By Francesco Canepa and Francesco Guarascio
FRANKFURT/BRUSSELS (Reuters) - Euro zone consumer prices halted their slide in March, data showed on Thursday, giving hope to the European Central Bank that its efforts to boost stubbornly low inflation will pay off once energy prices stabilise.
Inflation was zero year-on-year, the European Union's statistics agency said, revising up its earlier estimate of a 0.1 percent decline.
The largest boost to the index came from restaurants and bars, package holidays and rent, Eurostat said.

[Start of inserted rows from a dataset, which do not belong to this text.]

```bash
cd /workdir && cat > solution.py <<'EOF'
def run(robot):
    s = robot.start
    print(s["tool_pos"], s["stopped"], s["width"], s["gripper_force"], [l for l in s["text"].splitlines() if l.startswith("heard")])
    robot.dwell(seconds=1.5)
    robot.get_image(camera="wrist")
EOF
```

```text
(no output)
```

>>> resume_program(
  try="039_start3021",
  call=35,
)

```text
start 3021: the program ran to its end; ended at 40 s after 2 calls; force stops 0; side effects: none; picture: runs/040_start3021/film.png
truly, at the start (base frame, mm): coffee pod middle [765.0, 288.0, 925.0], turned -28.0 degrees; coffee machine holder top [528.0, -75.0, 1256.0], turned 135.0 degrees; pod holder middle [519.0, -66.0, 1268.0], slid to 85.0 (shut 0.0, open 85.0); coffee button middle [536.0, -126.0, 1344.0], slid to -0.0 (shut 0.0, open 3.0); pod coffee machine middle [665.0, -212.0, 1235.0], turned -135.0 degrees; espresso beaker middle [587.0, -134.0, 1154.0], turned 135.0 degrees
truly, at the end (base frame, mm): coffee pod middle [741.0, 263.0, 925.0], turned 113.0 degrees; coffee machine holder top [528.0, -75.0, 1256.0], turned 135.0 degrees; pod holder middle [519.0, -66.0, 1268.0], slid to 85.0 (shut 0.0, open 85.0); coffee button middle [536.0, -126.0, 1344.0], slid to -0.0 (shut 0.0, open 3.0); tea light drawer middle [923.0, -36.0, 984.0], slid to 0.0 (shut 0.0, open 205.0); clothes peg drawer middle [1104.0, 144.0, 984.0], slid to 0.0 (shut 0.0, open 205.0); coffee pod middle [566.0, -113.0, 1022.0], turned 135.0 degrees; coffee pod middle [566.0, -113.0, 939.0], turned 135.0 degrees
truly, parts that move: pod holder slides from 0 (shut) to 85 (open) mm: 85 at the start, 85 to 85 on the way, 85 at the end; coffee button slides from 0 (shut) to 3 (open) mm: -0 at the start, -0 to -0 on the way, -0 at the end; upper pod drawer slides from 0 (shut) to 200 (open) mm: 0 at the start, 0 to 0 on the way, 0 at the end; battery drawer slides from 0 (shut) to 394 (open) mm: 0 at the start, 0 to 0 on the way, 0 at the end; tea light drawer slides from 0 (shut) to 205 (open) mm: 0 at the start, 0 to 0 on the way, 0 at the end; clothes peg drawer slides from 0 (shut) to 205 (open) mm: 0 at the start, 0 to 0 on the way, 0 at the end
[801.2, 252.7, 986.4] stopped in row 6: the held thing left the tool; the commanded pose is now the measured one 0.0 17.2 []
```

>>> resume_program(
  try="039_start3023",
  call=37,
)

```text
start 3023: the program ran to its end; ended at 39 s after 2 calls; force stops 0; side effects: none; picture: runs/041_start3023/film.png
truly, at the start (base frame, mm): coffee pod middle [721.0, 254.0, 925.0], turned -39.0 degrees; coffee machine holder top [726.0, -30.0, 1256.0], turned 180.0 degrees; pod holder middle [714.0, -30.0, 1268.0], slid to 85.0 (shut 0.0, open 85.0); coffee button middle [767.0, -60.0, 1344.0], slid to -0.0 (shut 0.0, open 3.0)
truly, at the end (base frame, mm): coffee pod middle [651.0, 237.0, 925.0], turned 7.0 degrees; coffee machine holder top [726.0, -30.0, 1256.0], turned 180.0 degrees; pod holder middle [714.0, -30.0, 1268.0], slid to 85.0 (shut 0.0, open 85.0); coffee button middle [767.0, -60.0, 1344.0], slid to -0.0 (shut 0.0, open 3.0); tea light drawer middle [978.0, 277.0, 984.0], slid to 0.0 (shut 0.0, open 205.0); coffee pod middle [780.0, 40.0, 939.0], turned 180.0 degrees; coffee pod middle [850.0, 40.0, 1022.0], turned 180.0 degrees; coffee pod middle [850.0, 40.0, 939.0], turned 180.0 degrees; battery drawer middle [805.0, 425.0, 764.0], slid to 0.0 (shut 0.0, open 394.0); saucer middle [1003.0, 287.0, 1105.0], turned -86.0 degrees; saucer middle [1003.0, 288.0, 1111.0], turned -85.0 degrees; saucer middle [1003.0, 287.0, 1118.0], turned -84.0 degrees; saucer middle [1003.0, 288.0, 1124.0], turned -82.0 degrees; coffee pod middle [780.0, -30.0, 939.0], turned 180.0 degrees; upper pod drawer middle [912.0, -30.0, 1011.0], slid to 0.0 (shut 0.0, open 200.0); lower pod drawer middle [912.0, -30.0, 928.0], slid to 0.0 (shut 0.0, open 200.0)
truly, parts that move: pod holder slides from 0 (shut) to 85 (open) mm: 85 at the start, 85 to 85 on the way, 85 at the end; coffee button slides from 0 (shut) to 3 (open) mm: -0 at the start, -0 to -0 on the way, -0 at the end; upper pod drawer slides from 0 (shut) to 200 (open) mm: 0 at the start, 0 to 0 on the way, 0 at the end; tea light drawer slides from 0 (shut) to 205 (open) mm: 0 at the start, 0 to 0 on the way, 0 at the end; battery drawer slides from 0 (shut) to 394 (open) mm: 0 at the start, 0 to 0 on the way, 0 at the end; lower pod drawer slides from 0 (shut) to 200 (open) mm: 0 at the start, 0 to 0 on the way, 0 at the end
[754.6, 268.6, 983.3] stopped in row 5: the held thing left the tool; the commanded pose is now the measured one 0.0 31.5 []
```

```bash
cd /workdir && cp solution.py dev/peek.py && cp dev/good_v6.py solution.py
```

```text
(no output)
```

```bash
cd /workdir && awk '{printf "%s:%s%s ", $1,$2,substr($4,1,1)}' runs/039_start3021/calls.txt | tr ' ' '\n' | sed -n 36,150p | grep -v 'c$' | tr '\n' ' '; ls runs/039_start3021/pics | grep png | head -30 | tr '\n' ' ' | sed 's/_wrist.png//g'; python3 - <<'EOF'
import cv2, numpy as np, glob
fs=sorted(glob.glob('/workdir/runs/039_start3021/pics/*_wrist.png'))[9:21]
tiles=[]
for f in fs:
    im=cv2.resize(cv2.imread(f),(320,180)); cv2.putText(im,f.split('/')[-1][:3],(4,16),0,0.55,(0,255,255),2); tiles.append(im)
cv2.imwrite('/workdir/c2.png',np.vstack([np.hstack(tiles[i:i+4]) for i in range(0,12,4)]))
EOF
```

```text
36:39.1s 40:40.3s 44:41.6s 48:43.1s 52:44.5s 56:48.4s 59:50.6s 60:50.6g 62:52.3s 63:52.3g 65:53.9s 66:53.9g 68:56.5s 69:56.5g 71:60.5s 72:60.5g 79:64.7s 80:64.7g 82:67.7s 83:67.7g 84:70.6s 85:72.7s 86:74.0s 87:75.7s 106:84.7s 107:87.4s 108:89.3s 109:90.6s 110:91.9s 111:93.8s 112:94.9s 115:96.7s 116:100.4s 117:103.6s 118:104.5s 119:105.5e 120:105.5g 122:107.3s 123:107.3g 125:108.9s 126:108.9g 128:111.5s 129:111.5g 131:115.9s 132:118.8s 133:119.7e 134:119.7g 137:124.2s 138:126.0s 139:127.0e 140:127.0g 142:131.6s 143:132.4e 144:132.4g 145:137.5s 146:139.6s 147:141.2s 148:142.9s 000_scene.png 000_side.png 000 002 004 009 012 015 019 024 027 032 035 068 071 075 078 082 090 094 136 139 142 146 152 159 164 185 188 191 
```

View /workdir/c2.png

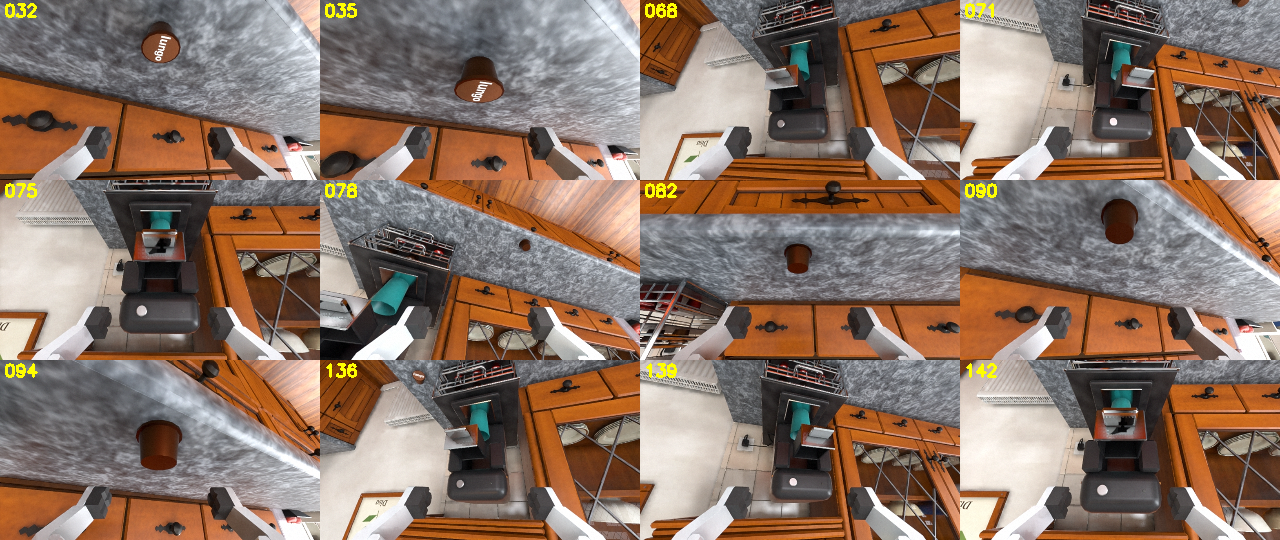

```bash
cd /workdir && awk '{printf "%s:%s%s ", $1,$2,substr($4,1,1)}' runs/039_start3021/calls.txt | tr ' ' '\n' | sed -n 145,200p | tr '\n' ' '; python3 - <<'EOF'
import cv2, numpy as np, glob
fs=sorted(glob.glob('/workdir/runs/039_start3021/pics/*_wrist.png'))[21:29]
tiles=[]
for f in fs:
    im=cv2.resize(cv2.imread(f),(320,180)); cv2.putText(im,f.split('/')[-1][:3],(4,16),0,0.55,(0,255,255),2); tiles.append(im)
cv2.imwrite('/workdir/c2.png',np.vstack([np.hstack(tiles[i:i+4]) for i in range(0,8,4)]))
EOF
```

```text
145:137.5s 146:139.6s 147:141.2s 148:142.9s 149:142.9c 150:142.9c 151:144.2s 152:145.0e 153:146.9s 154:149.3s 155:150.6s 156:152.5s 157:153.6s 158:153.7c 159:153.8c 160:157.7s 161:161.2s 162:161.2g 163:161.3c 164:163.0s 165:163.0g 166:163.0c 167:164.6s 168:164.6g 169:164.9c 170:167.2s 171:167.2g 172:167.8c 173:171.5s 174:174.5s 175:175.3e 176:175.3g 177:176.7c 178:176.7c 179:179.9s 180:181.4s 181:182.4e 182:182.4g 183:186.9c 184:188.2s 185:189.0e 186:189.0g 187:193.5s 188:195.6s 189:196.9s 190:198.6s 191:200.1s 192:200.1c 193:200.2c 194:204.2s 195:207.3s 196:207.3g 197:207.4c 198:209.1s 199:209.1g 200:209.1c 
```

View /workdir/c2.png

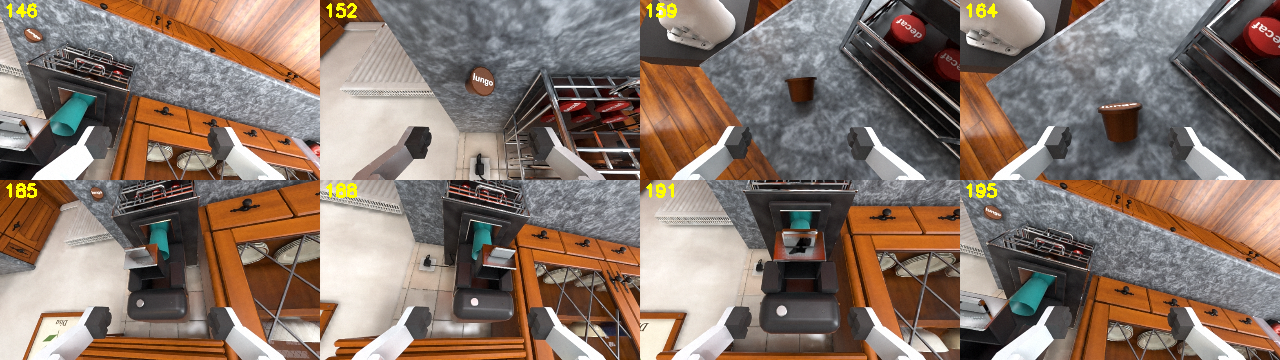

A 0.2 percent drop in inflation in February had stoked concerns that the currency bloc was heading for a new period of falling prices, a sign of weak economic growth, despite the ECB's aggressive stimulus measures.
March's reading may go a small way towards easing those concerns and rekindling ECB hopes that inflation will start moving closer to its target of just below 2 percent once a recent small rebound in the market price of crude oil starts filtering through to the real economy.
"When we get the base effect from oil prices in the second half of the year the whole debate around the ECB may change," Anatoli Annenkov, an economist at Societe Generale (PA:SOGN), said.
"It will become easier for the ECB... to argue its actions are having some effect."
The ECB, which is buying 80 billion euros worth of assets per month to boost consumer prices, expects inflation to average 0.1 percent this year, 1.3 percent next and 1.6 percent in 2018.
Real energy prices, such as gasoline prices and heating oil, tend to lag financial markets by several months and, for now, they remain a drag on the index.
Eurostat's energy prices index fell 8.7 percent in March, its steepest fall since September 2015.
Core euro zone inflation, which excludes food and energy prices, accelerated to 1.0 percent from 0.8 percent in February.